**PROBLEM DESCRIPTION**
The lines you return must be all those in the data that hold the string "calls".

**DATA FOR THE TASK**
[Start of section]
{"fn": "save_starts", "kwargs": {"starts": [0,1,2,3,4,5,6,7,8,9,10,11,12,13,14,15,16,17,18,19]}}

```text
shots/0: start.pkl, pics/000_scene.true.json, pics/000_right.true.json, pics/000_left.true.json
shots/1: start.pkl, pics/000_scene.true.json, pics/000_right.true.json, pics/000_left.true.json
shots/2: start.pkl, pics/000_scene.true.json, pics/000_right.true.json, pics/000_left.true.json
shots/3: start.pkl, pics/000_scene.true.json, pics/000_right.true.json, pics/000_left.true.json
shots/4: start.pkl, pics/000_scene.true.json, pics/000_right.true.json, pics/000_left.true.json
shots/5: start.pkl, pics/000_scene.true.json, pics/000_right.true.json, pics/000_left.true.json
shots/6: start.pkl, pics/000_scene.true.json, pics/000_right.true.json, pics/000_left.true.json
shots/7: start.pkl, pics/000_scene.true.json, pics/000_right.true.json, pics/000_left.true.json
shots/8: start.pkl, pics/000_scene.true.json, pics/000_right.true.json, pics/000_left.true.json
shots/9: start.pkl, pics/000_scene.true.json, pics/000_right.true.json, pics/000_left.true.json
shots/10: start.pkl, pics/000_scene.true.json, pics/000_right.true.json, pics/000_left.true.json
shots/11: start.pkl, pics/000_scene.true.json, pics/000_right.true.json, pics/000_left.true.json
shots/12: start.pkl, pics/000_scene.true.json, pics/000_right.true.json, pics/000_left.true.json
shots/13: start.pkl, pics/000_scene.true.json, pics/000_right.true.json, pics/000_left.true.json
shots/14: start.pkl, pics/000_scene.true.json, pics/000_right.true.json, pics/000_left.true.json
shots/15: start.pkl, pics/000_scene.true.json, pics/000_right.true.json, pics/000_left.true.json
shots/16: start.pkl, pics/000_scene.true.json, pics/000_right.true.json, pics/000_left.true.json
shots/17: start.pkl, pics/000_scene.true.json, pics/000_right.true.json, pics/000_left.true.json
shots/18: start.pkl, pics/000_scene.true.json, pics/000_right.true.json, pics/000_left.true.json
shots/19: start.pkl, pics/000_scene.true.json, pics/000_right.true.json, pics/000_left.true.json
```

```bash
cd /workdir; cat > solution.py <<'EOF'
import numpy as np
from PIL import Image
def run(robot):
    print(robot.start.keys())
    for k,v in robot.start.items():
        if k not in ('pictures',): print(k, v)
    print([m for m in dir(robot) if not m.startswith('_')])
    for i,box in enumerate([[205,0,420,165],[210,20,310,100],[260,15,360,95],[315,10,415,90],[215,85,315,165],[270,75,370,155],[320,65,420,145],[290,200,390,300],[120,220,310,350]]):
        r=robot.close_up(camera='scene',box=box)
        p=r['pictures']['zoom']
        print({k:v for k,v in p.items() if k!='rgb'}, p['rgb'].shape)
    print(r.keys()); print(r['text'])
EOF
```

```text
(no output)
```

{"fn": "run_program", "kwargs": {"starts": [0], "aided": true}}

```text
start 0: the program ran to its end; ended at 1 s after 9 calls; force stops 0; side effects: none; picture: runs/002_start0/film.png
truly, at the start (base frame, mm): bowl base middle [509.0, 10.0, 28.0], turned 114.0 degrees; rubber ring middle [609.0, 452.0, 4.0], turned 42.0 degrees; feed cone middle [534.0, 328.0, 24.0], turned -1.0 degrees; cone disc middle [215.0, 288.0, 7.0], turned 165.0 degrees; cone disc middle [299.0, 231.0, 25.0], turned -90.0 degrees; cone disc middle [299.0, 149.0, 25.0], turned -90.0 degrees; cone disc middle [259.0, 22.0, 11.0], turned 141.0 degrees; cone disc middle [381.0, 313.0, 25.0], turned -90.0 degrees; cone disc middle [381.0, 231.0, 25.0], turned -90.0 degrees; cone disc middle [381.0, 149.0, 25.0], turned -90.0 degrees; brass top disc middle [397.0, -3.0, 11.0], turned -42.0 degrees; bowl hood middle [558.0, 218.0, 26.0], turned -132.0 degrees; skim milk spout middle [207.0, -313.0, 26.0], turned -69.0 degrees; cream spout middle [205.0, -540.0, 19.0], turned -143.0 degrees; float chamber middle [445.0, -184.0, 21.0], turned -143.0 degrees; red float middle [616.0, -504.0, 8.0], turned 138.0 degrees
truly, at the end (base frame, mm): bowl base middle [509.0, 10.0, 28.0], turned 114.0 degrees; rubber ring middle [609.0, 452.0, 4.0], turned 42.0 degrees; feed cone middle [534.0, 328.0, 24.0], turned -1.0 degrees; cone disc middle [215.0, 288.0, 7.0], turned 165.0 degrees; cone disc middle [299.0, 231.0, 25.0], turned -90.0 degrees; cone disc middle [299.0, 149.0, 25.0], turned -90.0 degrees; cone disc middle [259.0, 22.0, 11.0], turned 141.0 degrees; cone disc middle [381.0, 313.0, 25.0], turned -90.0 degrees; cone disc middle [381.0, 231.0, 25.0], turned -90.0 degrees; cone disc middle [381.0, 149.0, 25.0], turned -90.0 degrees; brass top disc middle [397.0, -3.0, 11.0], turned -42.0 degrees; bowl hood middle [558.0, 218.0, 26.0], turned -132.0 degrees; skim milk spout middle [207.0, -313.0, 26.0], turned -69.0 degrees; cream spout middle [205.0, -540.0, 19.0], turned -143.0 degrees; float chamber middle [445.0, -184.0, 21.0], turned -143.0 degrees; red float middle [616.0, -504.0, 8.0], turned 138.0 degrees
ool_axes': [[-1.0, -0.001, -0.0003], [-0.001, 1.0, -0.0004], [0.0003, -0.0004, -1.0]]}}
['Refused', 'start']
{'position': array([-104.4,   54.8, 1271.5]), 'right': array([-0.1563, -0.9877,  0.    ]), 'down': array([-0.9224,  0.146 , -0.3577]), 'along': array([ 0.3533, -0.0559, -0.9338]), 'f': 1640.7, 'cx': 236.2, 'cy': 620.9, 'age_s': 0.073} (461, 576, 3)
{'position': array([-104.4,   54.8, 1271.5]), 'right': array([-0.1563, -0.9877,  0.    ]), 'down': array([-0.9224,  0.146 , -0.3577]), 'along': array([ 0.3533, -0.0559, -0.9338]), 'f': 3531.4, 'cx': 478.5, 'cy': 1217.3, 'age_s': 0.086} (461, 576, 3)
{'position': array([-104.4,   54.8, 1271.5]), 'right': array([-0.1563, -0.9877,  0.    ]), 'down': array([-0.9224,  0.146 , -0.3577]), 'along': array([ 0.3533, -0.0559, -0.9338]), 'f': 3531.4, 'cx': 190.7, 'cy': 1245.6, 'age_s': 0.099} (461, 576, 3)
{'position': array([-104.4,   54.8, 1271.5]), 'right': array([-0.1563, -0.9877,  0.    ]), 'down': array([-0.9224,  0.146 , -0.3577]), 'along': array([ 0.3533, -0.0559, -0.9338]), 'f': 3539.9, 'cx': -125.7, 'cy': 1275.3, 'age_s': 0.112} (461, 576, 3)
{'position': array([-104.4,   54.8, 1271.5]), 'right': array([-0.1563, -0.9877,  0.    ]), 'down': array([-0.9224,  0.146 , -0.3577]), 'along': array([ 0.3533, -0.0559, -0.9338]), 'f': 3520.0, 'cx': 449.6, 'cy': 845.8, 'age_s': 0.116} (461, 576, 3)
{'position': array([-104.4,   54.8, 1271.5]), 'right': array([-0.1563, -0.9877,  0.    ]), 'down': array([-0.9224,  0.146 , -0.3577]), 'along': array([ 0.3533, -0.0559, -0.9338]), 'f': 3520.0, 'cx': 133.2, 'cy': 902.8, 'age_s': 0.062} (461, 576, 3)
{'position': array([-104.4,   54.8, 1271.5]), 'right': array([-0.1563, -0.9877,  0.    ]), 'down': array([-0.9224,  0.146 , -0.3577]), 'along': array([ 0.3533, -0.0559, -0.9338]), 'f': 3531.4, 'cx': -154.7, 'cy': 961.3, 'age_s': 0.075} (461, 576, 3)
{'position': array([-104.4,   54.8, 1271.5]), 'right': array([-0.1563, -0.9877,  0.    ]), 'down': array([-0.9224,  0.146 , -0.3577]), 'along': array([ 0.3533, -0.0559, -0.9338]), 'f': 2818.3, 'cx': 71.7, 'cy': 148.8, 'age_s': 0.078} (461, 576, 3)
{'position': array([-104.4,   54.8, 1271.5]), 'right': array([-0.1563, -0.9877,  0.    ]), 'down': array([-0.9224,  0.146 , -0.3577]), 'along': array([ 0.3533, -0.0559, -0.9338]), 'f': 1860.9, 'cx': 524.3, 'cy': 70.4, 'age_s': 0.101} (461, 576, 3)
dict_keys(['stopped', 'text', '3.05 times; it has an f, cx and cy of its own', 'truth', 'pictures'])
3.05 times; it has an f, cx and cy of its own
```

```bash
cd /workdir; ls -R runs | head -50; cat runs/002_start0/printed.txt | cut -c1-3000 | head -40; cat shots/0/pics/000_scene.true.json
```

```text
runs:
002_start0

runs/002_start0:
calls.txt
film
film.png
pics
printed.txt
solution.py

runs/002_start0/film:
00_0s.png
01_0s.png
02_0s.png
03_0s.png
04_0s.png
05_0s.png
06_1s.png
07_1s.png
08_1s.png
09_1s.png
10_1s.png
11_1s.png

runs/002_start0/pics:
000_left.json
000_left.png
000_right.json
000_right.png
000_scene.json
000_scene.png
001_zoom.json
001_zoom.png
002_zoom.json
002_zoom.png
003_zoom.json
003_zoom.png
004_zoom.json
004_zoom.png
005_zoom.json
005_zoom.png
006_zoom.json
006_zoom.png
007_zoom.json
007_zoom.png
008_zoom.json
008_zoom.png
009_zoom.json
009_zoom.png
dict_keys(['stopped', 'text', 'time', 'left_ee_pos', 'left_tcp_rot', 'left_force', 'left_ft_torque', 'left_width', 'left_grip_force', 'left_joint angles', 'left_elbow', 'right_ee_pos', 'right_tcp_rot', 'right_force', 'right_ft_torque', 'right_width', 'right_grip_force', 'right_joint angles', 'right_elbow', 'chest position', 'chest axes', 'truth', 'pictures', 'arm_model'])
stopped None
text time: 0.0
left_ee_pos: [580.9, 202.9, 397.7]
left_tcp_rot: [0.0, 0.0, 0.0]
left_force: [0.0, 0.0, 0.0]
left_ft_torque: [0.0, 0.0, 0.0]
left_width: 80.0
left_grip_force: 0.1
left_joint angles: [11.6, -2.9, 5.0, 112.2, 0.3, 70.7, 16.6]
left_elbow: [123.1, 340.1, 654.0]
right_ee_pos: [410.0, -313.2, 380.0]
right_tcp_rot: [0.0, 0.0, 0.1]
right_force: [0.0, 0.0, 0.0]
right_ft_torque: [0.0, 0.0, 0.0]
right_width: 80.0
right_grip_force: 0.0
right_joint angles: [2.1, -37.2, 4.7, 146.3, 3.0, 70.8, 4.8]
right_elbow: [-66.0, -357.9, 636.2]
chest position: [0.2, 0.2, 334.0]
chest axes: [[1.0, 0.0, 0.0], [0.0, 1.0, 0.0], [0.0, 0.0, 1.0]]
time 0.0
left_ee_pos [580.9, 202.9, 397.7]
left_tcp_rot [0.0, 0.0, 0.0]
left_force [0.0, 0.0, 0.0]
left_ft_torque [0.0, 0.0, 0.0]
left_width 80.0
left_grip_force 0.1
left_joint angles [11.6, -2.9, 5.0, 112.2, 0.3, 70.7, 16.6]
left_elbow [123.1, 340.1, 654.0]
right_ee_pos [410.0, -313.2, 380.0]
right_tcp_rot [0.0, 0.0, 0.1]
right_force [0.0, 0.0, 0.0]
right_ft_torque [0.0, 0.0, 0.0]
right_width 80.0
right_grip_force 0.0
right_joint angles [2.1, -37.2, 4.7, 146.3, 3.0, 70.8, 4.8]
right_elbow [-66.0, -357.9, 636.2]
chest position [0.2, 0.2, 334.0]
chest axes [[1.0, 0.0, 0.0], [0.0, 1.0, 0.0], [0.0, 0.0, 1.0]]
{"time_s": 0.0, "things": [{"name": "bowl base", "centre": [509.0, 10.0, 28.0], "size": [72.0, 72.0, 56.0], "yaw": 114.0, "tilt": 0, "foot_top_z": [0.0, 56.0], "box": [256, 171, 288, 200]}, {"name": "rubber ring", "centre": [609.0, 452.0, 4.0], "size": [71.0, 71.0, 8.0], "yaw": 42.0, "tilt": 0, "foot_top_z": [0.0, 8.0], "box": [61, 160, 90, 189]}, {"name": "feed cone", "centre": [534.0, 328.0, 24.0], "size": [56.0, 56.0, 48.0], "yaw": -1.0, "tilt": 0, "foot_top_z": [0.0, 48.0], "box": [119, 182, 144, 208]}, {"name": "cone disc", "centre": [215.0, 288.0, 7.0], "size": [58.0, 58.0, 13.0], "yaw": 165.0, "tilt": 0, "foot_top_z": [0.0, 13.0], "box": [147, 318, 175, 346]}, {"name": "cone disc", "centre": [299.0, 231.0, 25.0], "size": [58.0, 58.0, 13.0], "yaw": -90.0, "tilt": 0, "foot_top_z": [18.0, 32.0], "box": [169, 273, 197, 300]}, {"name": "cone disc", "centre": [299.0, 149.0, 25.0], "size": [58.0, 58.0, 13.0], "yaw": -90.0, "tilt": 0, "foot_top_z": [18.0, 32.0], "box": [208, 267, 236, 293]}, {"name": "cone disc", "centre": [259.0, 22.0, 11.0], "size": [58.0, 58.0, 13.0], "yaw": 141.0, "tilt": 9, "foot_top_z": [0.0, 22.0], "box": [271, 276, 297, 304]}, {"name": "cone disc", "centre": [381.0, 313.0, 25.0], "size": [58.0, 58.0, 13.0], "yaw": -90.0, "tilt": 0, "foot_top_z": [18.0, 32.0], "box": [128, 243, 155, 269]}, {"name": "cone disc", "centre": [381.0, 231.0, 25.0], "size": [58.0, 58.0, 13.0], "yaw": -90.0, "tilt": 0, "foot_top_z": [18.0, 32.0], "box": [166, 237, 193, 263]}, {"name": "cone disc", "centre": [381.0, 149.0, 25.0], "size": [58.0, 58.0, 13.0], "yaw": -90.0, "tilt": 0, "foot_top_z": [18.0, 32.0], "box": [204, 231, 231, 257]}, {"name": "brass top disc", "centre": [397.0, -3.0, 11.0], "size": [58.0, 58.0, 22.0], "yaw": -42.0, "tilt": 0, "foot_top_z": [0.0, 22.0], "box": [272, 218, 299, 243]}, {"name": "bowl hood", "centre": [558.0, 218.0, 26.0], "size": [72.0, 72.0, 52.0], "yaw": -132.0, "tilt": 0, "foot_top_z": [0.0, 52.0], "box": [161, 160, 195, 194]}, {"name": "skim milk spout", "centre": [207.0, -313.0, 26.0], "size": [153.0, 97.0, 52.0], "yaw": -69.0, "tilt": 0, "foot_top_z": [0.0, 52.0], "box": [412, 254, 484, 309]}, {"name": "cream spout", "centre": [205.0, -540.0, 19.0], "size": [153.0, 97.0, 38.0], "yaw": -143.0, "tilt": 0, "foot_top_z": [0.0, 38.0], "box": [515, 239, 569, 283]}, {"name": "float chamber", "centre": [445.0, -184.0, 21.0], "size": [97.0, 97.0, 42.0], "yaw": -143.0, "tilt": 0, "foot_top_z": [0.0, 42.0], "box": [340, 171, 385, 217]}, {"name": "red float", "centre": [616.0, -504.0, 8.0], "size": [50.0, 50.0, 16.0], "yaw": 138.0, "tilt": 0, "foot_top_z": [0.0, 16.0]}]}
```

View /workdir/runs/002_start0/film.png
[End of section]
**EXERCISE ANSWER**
start 0: the program ran to its end; ended at 1 s after 9 calls; force stops 0; side effects: none; picture: runs/002_start0/film.png
calls.txt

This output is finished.